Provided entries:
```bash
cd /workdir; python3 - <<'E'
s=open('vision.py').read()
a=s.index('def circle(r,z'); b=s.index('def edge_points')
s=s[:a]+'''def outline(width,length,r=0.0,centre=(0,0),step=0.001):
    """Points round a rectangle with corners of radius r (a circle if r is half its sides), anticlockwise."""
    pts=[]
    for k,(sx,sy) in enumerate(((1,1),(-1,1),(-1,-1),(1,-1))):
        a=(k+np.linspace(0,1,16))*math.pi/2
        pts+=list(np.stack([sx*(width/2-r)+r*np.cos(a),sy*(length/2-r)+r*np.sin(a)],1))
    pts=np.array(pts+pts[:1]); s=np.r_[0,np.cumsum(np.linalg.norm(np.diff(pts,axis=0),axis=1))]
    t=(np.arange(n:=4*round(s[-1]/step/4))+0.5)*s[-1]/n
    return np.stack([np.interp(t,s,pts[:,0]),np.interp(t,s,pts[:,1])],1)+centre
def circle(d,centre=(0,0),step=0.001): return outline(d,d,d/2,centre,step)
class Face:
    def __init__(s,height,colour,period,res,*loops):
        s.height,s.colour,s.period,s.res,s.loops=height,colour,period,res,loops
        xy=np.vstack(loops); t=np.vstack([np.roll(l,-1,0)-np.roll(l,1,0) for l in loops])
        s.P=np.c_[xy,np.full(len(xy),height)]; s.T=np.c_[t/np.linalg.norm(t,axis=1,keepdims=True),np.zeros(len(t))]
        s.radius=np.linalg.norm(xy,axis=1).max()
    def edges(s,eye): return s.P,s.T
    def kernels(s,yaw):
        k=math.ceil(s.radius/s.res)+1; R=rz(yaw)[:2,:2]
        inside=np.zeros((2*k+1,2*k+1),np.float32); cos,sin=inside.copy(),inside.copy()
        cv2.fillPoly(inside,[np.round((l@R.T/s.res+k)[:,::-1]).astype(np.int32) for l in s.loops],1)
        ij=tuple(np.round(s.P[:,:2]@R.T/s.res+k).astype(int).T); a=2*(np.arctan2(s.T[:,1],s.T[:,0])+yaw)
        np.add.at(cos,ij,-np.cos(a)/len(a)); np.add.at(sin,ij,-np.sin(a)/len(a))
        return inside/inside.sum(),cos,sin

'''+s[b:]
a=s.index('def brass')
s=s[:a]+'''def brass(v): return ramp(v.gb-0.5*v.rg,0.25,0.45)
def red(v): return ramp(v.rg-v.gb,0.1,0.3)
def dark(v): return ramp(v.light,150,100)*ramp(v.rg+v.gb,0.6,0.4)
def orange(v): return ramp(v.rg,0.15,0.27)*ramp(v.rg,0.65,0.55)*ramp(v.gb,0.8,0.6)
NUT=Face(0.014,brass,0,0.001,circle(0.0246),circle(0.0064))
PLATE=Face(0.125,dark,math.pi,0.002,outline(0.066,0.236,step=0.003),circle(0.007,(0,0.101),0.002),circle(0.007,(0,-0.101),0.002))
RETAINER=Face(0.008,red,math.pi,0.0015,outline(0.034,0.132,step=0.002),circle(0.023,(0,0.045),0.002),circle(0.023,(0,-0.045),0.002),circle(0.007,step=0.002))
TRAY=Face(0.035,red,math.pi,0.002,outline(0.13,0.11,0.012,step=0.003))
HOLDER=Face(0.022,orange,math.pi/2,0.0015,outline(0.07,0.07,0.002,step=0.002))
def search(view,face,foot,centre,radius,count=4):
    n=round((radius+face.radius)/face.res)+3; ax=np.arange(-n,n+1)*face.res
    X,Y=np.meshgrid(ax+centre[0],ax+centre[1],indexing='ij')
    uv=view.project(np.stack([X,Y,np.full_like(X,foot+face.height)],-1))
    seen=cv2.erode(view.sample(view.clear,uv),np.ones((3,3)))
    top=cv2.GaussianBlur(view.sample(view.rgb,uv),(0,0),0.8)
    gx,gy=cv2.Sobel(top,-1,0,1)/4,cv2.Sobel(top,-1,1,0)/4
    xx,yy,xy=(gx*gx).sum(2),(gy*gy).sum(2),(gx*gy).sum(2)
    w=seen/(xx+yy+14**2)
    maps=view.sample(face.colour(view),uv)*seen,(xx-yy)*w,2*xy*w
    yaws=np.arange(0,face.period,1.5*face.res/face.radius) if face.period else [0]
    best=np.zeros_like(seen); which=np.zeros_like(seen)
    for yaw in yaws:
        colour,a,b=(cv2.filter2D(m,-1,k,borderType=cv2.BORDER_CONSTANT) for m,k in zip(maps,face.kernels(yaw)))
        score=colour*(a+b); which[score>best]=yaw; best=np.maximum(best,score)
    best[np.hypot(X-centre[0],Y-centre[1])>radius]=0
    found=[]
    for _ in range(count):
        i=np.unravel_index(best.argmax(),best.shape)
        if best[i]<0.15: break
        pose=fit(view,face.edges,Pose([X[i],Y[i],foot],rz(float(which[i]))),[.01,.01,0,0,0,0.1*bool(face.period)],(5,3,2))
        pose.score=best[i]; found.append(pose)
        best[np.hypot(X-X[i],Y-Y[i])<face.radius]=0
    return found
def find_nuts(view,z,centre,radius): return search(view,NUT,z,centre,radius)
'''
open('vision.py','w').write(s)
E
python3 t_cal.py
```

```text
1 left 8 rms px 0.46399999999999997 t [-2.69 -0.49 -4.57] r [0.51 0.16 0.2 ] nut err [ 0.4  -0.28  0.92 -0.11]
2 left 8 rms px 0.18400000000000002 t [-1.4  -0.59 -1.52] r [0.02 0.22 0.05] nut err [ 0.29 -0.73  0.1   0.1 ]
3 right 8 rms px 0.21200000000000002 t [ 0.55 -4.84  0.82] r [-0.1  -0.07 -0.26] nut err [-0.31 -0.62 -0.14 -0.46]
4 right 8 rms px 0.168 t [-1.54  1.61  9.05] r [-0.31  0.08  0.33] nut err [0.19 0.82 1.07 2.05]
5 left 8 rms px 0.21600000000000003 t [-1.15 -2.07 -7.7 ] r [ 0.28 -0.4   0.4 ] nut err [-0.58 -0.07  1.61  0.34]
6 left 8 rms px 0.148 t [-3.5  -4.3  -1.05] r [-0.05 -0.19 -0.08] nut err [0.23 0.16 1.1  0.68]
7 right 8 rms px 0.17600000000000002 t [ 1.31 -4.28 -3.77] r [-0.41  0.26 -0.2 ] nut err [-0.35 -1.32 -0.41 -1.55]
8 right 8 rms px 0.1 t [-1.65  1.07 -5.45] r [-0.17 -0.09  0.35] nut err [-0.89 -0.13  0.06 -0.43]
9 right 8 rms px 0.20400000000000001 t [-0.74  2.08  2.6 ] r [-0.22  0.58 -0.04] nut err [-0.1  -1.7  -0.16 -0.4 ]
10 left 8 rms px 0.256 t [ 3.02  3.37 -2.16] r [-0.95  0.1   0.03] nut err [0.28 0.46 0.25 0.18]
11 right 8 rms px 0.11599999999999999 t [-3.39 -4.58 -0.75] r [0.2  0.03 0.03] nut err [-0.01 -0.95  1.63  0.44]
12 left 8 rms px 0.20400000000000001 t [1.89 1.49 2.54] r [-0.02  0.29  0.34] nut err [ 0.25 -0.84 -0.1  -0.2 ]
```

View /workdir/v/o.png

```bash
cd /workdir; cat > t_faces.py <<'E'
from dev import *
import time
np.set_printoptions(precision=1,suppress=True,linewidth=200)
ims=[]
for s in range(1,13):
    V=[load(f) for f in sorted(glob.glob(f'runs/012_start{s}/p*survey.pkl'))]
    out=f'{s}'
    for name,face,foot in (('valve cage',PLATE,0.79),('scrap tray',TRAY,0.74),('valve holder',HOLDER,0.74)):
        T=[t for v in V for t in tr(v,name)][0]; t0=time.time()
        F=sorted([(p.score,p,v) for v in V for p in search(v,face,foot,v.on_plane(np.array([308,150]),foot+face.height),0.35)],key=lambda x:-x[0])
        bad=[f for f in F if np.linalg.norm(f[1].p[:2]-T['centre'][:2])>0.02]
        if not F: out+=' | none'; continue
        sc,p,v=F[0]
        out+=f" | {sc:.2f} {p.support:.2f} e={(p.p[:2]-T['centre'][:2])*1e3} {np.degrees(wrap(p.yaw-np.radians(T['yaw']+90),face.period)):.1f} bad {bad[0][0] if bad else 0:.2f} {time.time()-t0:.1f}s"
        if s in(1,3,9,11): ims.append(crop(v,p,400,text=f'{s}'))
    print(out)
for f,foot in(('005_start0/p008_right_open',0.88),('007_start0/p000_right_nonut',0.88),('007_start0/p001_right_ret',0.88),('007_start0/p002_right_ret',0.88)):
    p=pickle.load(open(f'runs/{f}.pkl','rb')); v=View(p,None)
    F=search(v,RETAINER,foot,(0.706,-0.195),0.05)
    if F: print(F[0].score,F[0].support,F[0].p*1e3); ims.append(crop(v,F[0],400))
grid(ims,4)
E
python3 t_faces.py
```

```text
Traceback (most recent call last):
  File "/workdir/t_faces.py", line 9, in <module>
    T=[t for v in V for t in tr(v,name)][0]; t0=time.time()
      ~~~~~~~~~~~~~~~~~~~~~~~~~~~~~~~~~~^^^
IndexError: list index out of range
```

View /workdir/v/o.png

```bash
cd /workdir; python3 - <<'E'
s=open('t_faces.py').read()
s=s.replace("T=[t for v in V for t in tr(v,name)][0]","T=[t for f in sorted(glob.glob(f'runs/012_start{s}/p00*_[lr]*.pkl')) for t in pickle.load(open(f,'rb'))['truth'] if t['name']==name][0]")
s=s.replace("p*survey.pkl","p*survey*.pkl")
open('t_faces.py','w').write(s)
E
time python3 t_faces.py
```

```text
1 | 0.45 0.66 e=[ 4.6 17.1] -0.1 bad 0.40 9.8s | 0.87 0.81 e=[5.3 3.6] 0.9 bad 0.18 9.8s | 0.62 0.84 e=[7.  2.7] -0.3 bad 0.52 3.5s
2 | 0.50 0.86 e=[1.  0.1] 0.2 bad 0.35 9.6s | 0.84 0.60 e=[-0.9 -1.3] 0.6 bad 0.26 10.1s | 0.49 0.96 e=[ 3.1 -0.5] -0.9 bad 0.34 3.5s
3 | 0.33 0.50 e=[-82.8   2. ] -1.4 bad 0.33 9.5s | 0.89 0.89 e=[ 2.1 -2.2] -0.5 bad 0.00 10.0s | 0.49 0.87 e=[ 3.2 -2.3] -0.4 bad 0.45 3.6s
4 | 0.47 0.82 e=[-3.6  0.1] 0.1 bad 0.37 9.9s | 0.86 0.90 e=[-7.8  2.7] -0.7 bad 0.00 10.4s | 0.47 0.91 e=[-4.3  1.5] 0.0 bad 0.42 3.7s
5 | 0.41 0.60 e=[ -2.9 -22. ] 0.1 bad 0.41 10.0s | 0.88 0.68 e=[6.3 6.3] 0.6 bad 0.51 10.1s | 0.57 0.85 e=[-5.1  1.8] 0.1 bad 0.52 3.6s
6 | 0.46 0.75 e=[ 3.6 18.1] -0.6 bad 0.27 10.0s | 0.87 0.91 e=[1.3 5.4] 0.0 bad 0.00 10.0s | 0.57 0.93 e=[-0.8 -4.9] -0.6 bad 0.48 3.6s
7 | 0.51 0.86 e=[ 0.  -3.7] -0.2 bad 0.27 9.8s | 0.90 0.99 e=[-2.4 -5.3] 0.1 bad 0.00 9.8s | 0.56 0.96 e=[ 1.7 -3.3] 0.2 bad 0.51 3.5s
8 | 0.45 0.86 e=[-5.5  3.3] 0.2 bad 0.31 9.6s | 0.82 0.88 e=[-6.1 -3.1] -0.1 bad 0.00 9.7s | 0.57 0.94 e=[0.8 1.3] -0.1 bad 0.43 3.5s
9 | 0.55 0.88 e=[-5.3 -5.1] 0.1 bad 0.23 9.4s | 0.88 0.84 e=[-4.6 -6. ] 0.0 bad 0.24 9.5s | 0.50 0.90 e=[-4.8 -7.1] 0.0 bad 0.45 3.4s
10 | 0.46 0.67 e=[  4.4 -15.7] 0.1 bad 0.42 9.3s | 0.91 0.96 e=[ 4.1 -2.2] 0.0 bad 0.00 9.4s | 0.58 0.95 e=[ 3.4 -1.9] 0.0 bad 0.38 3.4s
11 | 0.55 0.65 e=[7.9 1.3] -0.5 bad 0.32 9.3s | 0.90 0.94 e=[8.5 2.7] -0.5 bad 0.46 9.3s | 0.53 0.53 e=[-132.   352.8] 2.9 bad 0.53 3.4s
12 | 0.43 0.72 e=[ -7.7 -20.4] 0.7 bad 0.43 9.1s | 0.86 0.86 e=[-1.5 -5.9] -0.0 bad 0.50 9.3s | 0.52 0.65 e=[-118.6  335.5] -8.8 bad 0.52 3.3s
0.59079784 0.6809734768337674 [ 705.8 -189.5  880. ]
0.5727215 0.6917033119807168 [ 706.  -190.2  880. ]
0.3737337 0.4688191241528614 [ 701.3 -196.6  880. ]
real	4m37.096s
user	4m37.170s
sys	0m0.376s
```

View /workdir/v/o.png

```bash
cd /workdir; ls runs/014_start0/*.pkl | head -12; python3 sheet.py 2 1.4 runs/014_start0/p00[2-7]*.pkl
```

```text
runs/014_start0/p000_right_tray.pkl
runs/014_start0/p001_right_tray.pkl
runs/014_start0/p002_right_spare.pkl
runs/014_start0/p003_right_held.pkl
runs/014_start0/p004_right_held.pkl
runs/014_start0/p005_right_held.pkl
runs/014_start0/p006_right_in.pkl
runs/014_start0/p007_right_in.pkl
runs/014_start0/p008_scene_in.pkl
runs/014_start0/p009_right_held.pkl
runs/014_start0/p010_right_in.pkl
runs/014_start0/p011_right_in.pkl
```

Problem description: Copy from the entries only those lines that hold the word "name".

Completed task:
    for name,face,foot in (('valve cage',PLATE,0.79),('scrap tray',TRAY,0.74),('valve holder',HOLDER,0.74)):
        T=[t for v in V for t in tr(v,name)][0]; t0=time.time()
    T=[t for v in V for t in tr(v,name)][0]; t0=time.time()
s=s.replace("T=[t for v in V for t in tr(v,name)][0]","T=[t for f in sorted(glob.glob(f'runs/012_start{s}/p00*_[lr]*.pkl')) for t in pickle.load(open(f,'rb'))['truth'] if t['name']==name][0]")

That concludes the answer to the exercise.